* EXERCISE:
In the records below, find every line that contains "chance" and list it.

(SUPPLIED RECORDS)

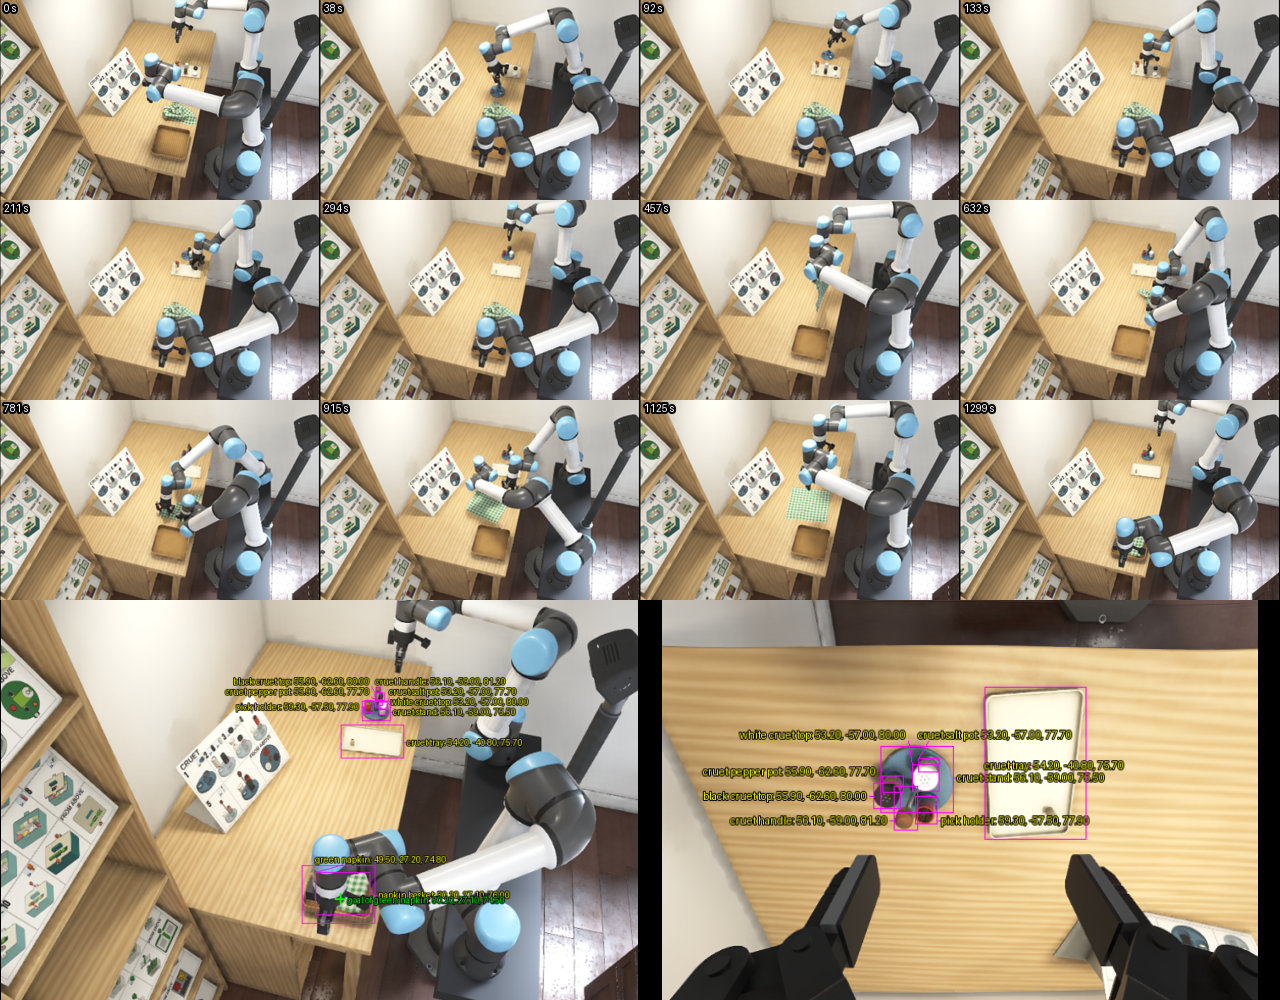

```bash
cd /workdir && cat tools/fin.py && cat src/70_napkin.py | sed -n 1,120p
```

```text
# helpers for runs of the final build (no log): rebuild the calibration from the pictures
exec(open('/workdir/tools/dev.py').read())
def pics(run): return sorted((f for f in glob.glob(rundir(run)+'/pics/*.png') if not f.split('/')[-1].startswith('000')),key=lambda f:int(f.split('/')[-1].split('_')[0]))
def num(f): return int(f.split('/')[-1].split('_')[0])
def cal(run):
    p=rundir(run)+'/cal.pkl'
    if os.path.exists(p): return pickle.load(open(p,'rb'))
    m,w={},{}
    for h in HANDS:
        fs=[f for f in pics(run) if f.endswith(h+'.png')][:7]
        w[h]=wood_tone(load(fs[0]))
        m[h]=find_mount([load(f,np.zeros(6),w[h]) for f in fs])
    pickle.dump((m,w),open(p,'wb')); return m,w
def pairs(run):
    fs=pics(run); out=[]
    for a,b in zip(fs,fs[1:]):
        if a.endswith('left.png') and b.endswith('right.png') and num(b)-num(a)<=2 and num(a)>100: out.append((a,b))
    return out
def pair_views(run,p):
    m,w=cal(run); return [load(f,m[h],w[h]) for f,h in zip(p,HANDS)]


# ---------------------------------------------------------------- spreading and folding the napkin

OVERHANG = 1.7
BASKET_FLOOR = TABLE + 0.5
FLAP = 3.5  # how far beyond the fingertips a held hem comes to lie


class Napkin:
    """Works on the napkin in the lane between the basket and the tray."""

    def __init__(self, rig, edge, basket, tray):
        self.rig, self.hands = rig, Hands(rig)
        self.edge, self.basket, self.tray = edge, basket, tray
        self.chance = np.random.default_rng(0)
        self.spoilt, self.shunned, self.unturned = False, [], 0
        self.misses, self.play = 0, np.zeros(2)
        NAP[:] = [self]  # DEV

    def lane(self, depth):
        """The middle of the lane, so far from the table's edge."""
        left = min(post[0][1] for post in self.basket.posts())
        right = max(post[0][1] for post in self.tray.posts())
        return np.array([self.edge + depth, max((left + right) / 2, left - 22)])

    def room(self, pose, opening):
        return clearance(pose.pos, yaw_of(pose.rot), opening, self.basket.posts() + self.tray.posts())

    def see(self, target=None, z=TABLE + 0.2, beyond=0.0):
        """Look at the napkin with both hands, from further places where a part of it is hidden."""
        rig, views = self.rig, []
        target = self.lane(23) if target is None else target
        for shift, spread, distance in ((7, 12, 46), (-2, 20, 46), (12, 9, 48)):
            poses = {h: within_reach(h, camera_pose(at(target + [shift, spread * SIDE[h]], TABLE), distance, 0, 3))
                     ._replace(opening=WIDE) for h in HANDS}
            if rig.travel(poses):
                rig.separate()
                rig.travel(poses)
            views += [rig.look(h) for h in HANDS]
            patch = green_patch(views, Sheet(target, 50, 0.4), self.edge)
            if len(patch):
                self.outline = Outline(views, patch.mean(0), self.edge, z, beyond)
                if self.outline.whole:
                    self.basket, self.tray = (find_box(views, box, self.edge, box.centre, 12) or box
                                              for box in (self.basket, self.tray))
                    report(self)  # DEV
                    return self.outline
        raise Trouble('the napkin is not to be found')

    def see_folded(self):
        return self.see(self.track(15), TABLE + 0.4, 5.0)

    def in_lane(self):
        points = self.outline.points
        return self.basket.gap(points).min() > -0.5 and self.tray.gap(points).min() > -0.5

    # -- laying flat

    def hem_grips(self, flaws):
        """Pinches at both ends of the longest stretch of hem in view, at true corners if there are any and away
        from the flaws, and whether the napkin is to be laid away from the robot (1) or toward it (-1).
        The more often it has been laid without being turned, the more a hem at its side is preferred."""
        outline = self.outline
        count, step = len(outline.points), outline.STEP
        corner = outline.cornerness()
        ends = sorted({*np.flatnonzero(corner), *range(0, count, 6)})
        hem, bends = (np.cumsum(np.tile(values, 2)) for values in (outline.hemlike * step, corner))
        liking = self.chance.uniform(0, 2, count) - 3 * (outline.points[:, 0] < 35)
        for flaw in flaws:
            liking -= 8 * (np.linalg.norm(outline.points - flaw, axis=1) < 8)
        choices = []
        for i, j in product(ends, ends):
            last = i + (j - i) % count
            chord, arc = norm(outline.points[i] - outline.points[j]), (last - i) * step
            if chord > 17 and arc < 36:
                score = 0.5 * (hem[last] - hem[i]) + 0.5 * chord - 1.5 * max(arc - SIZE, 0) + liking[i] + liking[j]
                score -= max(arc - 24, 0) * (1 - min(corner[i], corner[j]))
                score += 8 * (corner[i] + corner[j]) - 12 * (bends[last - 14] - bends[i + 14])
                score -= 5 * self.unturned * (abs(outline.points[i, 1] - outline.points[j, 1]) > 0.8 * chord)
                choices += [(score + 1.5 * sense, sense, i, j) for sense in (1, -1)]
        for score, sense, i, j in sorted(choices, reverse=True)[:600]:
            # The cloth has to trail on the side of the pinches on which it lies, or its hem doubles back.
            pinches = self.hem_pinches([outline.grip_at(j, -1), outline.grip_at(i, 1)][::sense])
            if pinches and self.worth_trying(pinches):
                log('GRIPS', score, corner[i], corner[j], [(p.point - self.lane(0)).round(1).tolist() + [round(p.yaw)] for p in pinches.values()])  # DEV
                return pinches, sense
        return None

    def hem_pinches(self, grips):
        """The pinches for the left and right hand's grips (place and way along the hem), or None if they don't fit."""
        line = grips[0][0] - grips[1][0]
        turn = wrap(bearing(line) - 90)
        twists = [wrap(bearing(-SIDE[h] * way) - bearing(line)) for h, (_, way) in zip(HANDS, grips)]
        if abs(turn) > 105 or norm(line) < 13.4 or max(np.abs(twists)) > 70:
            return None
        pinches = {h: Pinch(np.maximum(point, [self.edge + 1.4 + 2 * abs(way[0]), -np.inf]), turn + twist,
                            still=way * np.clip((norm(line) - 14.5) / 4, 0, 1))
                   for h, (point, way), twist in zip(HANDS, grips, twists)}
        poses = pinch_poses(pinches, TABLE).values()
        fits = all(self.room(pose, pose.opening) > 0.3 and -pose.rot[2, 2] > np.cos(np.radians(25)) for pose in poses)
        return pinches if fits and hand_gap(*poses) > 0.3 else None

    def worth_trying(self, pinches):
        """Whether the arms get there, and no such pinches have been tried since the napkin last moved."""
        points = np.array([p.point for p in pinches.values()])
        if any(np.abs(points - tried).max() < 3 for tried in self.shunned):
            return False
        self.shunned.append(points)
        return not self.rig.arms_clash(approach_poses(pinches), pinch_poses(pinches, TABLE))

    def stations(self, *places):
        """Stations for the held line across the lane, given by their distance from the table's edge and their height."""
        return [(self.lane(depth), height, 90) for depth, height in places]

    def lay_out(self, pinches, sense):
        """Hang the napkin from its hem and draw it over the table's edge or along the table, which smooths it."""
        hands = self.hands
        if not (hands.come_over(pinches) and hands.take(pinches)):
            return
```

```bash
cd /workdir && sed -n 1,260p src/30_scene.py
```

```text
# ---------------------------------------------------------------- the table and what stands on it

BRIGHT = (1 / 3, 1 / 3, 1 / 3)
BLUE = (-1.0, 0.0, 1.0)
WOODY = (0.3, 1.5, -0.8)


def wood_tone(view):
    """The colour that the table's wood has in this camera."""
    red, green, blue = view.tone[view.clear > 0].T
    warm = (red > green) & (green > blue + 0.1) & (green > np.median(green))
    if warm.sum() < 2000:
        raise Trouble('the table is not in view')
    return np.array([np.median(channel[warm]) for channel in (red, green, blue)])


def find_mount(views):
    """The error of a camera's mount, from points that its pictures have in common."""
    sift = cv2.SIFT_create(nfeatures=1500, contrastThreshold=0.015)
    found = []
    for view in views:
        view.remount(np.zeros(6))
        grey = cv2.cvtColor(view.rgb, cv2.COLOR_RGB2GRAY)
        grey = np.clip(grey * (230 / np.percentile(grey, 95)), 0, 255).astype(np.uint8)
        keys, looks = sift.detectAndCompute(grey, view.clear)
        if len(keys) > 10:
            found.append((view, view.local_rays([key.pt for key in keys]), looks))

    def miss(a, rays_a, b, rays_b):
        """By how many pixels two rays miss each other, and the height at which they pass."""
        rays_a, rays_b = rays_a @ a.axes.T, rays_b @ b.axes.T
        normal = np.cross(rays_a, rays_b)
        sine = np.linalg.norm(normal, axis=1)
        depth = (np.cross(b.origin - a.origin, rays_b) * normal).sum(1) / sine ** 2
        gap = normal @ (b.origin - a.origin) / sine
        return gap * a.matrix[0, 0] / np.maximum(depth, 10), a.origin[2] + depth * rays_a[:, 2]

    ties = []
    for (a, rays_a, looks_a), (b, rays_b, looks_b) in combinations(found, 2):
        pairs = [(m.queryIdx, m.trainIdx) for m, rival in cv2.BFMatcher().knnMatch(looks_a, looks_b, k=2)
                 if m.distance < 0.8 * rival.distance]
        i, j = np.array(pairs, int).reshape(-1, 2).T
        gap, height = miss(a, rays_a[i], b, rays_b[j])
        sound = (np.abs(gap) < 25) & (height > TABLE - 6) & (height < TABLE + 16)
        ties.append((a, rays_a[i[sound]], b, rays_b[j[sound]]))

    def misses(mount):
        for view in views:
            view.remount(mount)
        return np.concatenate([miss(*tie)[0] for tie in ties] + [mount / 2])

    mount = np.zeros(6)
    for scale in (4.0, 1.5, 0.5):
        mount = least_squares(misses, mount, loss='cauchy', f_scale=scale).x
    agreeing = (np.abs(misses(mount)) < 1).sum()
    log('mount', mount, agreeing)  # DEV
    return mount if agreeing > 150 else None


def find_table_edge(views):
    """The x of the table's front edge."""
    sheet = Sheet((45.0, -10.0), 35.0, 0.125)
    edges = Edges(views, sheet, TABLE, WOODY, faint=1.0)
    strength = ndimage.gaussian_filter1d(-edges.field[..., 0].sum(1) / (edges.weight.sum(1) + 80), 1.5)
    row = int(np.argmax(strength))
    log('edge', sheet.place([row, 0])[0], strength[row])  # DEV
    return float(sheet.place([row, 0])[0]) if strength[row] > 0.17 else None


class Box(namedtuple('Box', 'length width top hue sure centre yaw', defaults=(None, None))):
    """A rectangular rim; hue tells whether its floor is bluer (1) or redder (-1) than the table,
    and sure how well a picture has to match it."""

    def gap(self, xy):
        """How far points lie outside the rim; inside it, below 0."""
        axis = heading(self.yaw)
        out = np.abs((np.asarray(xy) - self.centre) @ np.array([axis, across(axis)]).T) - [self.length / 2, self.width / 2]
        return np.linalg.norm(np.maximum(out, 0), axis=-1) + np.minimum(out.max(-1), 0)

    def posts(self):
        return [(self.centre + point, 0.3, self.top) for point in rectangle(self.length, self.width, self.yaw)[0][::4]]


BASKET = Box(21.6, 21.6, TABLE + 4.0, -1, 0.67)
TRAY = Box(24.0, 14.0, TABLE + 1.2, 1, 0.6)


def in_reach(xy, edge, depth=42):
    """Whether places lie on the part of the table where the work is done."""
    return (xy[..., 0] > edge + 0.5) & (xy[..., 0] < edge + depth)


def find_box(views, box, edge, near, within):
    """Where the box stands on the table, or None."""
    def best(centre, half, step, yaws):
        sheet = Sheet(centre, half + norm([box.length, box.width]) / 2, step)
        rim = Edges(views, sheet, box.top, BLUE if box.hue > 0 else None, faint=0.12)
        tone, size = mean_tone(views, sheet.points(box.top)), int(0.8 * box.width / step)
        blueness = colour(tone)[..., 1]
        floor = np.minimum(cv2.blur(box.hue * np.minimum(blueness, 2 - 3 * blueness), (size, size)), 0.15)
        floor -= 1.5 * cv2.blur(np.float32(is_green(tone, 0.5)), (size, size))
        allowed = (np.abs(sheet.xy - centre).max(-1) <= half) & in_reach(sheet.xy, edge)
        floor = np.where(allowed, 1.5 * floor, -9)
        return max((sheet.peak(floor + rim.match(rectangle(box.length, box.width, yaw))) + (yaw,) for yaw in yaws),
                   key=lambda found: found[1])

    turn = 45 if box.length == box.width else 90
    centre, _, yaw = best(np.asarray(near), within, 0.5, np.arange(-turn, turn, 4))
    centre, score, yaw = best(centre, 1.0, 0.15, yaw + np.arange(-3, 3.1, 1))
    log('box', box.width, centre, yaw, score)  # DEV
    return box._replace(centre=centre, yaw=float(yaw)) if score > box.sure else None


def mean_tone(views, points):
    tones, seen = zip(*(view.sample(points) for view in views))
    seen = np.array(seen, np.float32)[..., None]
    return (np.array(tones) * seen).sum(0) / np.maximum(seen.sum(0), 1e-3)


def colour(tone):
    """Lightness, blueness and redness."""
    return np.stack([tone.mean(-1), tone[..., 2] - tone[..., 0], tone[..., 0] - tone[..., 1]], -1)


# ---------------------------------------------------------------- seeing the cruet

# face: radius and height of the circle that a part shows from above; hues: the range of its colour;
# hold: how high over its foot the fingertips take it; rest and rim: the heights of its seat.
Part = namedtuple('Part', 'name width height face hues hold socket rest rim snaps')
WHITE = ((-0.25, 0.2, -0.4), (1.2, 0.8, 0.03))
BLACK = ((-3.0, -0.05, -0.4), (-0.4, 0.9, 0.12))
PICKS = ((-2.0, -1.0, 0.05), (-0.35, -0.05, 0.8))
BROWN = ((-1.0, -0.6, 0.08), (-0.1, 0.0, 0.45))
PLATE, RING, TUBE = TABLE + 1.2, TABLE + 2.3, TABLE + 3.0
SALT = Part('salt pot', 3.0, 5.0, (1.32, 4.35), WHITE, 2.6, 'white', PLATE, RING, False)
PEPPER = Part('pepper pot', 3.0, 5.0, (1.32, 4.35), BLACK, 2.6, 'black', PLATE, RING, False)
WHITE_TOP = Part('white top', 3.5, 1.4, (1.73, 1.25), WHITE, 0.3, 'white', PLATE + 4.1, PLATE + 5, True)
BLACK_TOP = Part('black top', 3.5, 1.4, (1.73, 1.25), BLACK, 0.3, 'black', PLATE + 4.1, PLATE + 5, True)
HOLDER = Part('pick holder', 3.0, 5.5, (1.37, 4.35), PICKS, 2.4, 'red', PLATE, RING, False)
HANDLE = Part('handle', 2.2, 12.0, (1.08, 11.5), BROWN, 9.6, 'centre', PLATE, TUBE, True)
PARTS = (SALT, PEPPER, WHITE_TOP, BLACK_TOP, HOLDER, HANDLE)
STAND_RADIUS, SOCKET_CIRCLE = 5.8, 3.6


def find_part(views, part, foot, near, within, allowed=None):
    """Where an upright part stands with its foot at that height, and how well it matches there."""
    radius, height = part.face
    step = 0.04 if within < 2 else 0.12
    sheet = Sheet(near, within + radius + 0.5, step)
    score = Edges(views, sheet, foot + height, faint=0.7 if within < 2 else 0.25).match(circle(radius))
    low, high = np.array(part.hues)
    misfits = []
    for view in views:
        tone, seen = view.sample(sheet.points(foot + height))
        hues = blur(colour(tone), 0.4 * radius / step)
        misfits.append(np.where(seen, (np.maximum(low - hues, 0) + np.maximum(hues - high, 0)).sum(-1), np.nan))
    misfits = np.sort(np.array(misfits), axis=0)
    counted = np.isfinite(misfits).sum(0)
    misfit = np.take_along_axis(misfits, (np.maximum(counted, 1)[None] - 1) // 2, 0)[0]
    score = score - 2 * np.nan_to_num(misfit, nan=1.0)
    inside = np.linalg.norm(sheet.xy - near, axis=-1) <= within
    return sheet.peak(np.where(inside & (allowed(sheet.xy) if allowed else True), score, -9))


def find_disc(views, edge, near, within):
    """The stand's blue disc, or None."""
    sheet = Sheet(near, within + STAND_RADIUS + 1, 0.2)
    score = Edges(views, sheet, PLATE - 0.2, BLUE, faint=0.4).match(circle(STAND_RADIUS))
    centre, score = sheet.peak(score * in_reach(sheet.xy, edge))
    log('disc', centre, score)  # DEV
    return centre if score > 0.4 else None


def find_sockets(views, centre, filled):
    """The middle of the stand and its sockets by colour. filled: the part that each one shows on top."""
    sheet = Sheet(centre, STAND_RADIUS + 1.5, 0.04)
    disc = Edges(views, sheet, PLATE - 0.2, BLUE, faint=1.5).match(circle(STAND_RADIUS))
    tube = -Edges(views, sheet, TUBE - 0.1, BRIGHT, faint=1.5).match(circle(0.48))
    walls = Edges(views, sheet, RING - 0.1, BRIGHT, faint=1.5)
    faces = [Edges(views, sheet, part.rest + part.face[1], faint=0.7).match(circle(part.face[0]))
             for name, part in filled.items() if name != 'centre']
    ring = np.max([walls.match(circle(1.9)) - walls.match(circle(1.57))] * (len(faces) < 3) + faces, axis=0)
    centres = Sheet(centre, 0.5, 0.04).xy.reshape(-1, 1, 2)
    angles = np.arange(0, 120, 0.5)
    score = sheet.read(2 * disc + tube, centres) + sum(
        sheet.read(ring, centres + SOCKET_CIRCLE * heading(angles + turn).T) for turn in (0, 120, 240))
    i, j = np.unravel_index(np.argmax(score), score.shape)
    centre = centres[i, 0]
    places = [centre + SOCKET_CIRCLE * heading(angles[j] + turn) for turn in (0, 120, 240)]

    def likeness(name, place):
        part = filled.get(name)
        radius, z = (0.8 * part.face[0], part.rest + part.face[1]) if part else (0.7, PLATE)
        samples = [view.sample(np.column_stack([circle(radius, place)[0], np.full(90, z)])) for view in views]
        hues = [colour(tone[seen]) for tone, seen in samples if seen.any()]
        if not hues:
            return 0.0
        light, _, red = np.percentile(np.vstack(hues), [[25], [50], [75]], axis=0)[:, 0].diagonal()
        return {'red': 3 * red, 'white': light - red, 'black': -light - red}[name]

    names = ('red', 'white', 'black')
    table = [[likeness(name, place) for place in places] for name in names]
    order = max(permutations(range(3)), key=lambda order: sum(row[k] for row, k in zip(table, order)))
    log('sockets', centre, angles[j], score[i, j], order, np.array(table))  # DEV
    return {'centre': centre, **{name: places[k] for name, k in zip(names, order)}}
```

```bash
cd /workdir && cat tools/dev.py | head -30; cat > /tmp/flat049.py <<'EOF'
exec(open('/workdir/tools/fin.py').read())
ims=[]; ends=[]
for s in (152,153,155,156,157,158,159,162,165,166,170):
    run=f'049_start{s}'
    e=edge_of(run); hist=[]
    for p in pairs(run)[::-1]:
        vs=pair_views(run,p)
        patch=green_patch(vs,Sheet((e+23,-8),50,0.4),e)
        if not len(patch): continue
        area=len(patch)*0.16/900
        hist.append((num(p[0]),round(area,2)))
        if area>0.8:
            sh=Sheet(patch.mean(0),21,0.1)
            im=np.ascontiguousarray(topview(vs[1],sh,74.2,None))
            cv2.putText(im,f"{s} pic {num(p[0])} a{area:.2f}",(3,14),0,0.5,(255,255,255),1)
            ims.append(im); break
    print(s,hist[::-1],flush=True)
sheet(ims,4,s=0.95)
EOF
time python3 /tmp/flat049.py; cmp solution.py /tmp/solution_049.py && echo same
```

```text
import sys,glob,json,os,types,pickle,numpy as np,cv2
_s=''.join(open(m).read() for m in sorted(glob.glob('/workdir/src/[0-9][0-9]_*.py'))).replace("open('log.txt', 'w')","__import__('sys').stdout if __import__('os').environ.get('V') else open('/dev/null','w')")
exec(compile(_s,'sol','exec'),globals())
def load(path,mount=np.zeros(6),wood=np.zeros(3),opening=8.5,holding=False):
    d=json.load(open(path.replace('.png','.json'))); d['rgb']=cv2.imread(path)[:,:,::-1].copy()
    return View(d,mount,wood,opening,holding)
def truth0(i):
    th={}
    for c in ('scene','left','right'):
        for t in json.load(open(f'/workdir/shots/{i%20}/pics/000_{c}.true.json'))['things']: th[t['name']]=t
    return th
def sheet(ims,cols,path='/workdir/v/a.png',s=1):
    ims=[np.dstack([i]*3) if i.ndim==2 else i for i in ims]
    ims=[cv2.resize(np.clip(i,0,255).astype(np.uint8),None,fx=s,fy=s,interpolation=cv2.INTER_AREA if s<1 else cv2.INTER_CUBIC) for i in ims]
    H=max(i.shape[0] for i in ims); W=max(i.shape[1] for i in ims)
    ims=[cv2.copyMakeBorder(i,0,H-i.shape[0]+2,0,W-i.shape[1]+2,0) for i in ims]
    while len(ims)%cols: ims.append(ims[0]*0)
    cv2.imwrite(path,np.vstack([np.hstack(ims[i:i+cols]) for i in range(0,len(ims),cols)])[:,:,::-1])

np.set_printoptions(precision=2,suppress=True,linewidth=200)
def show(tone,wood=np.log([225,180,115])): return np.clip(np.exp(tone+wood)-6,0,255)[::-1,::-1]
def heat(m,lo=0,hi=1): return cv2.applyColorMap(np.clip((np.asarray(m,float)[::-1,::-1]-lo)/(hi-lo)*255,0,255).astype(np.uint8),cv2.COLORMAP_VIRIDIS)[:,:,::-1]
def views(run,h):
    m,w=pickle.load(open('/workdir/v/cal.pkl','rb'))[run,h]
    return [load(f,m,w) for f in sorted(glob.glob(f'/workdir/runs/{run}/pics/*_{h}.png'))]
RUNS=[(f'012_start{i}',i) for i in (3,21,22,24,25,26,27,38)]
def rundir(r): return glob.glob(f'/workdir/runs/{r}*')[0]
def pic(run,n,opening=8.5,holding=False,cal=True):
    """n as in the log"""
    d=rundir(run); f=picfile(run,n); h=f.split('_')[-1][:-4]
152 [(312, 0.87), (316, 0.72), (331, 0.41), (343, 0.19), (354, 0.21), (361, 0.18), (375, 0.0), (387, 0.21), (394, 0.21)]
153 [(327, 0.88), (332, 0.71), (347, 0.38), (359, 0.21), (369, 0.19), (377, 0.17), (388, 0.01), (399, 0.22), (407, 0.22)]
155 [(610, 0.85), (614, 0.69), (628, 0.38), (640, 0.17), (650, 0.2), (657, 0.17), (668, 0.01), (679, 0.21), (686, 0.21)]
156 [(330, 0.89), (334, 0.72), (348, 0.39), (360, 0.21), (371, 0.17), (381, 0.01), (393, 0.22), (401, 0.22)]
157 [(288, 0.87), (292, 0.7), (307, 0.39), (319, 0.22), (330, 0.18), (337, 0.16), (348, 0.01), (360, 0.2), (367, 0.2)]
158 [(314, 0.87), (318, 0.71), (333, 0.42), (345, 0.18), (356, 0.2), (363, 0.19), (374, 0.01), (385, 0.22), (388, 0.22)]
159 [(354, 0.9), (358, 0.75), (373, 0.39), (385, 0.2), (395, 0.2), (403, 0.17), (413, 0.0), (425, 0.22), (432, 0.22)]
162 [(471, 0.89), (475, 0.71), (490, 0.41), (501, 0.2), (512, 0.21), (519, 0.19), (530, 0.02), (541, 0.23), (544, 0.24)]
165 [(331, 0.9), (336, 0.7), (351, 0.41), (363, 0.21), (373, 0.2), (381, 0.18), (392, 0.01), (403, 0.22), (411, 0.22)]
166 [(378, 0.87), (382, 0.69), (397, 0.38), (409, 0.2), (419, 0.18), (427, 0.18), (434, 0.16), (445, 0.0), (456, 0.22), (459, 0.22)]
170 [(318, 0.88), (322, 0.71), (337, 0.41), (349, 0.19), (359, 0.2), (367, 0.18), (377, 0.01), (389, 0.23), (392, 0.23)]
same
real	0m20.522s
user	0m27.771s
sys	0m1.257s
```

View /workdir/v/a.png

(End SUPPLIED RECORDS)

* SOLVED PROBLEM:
        self.chance = np.random.default_rng(0)
        liking = self.chance.uniform(0, 2, count) - 3 * (outline.points[:, 0] < 35)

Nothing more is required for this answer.